Biblical interpretation is one of the oldest and most traditional Jewish activities. When we think of it we immediately think of words, not pictures, and certainly not abstract images painted on material. And yet, since we are told that there are “seventy faces to the Torah,” this, too, can be one of its lesser known, or more innovative, faces. The unusual presentation of fabric as the very material of interpretation is what makes Chana Cromer’s artwork so striking.
Fabrics have a unique beauty of their own, and they can certainly be seen as works of abstract art, belonging more specifically to the category of fiber art, an expression coined in the 1970s for creative, experimental fiber objects. This type of artwork gives material new dimensions, taking it out of the realm of its conventional use for clothing, upholstery, curtains—all those facets of our protective “fabric of life.” We often think of diverse fabrics in hierarchical terms: jeans for the everyday, fine silk for elegant occasions, extraordinary brocades for the special clothing of monarchs. Chana’s choice of fabrics is of primary importance in the act of interpretation. But the addition of artistic elements—painting, printing, pressing—changes the basic fabrics into novel forms. These are no longer simply lovely pieces of material; they have acquired other, thought-provoking meanings.
Putting together these disparate elements—verbal interpretation of the Bible and fabric art—allows us to see either, and both, in different ways. When we look at Chana Cromer’s material before we have read the biblical verses to which they refer, they have a pure, abstract life of their own. But when we look at them again, after reading the words that inspired them, neither the fabrics nor the verses look the same. These seemingly totally abstract, ethereal works acquire a depth that is completely different in character from what they seemed to exhibit before.
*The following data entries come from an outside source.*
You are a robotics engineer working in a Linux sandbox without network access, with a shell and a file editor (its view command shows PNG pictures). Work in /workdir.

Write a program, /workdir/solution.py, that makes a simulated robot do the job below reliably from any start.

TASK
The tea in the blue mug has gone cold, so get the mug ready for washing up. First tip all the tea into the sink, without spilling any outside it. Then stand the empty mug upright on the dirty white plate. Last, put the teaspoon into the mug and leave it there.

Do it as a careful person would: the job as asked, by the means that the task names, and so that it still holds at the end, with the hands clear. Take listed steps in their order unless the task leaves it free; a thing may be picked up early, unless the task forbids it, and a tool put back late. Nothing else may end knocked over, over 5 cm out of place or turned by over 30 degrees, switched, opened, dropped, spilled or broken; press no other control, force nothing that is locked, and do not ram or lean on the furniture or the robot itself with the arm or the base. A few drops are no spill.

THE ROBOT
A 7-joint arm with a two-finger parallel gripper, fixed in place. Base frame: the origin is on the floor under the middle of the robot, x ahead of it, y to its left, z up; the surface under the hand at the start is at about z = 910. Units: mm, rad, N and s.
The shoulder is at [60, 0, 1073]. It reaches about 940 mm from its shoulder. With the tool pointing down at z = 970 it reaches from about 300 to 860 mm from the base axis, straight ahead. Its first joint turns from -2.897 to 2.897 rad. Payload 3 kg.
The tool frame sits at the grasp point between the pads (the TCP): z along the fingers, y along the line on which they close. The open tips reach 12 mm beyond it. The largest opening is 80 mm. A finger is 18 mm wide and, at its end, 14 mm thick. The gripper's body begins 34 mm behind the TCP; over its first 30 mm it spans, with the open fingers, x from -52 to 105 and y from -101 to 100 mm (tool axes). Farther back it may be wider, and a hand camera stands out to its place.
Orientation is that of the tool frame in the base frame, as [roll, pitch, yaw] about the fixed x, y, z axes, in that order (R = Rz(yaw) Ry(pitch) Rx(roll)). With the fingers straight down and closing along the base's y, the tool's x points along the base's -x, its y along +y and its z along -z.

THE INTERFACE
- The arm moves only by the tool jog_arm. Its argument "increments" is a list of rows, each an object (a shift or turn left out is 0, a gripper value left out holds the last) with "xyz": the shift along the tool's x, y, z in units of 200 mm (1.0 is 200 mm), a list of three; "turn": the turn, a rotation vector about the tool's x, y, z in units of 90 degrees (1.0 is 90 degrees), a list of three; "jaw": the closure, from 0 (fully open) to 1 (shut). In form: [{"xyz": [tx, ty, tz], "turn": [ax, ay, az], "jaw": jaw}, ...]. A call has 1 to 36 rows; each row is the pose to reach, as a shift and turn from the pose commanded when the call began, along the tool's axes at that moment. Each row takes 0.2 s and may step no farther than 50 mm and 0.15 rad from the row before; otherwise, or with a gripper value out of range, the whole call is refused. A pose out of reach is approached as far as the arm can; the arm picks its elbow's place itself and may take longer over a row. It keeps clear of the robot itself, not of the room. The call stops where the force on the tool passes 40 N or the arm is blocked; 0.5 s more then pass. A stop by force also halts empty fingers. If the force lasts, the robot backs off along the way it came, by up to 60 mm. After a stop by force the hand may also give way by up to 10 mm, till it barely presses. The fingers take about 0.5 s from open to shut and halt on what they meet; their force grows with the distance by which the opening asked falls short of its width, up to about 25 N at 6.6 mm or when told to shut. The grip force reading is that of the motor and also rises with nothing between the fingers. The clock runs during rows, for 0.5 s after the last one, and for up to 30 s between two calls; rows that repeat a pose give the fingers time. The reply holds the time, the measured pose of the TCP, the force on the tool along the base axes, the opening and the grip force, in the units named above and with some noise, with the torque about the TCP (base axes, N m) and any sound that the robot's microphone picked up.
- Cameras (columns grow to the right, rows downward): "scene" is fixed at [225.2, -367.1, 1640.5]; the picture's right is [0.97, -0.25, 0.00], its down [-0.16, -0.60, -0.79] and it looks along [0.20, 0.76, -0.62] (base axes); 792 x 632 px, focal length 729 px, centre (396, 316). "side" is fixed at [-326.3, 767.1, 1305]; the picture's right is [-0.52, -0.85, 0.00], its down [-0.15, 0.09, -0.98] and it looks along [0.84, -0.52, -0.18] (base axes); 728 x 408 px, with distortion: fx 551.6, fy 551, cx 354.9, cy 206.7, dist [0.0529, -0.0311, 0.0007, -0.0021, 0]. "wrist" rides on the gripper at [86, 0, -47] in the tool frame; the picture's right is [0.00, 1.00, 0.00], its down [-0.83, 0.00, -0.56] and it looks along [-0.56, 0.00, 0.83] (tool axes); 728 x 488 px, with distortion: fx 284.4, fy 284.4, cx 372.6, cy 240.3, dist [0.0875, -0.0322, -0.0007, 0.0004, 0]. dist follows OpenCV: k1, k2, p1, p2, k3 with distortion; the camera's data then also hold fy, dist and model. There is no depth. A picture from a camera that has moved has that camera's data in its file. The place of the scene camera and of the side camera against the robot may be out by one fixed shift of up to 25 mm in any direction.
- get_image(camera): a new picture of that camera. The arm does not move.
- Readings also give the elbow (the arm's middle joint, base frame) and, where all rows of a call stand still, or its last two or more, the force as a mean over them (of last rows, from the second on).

In the Bible itself Joseph’s “coat of many colors” became more than just a garment that he happened to have been given by his father. For Joseph’s brothers, that piece of material assumed distinctive new values. It helped to provoke their own fabrications about Joseph’s history, and eventually it helped to reweave the threads of Jewish history itself.
Ahuva Passow-Whitman
Senior Curator of Art
The Hebrew University of Jerusalem.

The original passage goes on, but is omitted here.